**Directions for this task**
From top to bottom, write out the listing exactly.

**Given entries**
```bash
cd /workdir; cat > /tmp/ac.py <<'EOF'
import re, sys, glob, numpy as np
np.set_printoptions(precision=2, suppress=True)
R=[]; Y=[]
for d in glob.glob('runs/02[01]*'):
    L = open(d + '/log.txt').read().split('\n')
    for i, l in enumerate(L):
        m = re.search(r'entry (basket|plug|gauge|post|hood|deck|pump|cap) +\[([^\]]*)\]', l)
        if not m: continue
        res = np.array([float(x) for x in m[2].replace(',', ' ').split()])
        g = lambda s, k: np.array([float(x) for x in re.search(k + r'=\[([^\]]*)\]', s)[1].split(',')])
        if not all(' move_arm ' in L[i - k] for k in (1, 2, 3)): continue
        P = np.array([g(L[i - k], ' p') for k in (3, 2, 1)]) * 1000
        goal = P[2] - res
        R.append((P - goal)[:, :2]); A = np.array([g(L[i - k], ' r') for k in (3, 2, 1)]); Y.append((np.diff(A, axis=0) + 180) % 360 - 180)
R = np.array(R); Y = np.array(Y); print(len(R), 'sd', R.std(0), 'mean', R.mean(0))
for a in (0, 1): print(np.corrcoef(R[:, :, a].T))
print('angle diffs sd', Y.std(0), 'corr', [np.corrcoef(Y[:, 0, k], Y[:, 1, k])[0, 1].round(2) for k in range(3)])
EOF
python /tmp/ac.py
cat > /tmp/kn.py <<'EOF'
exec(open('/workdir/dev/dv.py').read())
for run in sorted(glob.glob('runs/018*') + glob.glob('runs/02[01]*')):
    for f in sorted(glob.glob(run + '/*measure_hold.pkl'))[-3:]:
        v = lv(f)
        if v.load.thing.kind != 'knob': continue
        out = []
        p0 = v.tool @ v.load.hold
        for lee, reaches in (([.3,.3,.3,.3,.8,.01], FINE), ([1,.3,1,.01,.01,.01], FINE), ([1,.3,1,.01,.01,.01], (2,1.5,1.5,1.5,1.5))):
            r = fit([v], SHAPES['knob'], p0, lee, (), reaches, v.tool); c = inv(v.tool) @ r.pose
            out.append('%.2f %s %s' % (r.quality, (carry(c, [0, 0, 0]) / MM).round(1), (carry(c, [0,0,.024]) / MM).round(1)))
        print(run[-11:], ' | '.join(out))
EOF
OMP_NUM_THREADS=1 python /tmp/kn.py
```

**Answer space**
```bash
cd /workdir; cat > /tmp/ac.py <<'EOF'
import re, sys, glob, numpy as np
np.set_printoptions(precision=2, suppress=True)
R=[]; Y=[]
for d in glob.glob('runs/02[01]*'):
    L = open(d + '/log.txt').read().split('\n')
    for i, l in enumerate(L):
        m = re.search(r'entry (basket|plug|gauge|post|hood|deck|pump|cap) +\[([^\]]*)\]', l)
        if not m: continue
        res = np.array([float(x) for x in m[2].replace(',', ' ').split()])
        g = lambda s, k: np.array([float(x) for x in re.search(k + r'=\[([^\]]*)\]', s)[1].split(',')])
        if not all(' move_arm ' in L[i - k] for k in (1, 2, 3)): continue
        P = np.array([g(L[i - k], ' p') for k in (3, 2, 1)]) * 1000
        goal = P[2] - res
        R.append((P - goal)[:, :2]); A = np.array([g(L[i - k], ' r') for k in (3, 2, 1)]); Y.append((np.diff(A, axis=0) + 180) % 360 - 180)
R = np.array(R); Y = np.array(Y); print(len(R), 'sd', R.std(0), 'mean', R.mean(0))
for a in (0, 1): print(np.corrcoef(R[:, :, a].T))
print('angle diffs sd', Y.std(0), 'corr', [np.corrcoef(Y[:, 0, k], Y[:, 1, k])[0, 1].round(2) for k in range(3)])
EOF
python /tmp/ac.py
cat > /tmp/kn.py <<'EOF'
exec(open('/workdir/dev/dv.py').read())
for run in sorted(glob.glob('runs/018*') + glob.glob('runs/02[01]*')):
    for f in sorted(glob.glob(run + '/*measure_hold.pkl'))[-3:]:
        v = lv(f)
        if v.load.thing.kind != 'knob': continue
        out = []
        p0 = v.tool @ v.load.hold
        for lee, reaches in (([.3,.3,.3,.3,.8,.01], FINE), ([1,.3,1,.01,.01,.01], FINE), ([1,.3,1,.01,.01,.01], (2,1.5,1.5,1.5,1.5))):
            r = fit([v], SHAPES['knob'], p0, lee, (), reaches, v.tool); c = inv(v.tool) @ r.pose
            out.append('%.2f %s %s' % (r.quality, (carry(c, [0, 0, 0]) / MM).round(1), (carry(c, [0,0,.024]) / MM).round(1)))
        print(run[-11:], ' | '.join(out))
EOF
OMP_NUM_THREADS=1 python /tmp/kn.py
```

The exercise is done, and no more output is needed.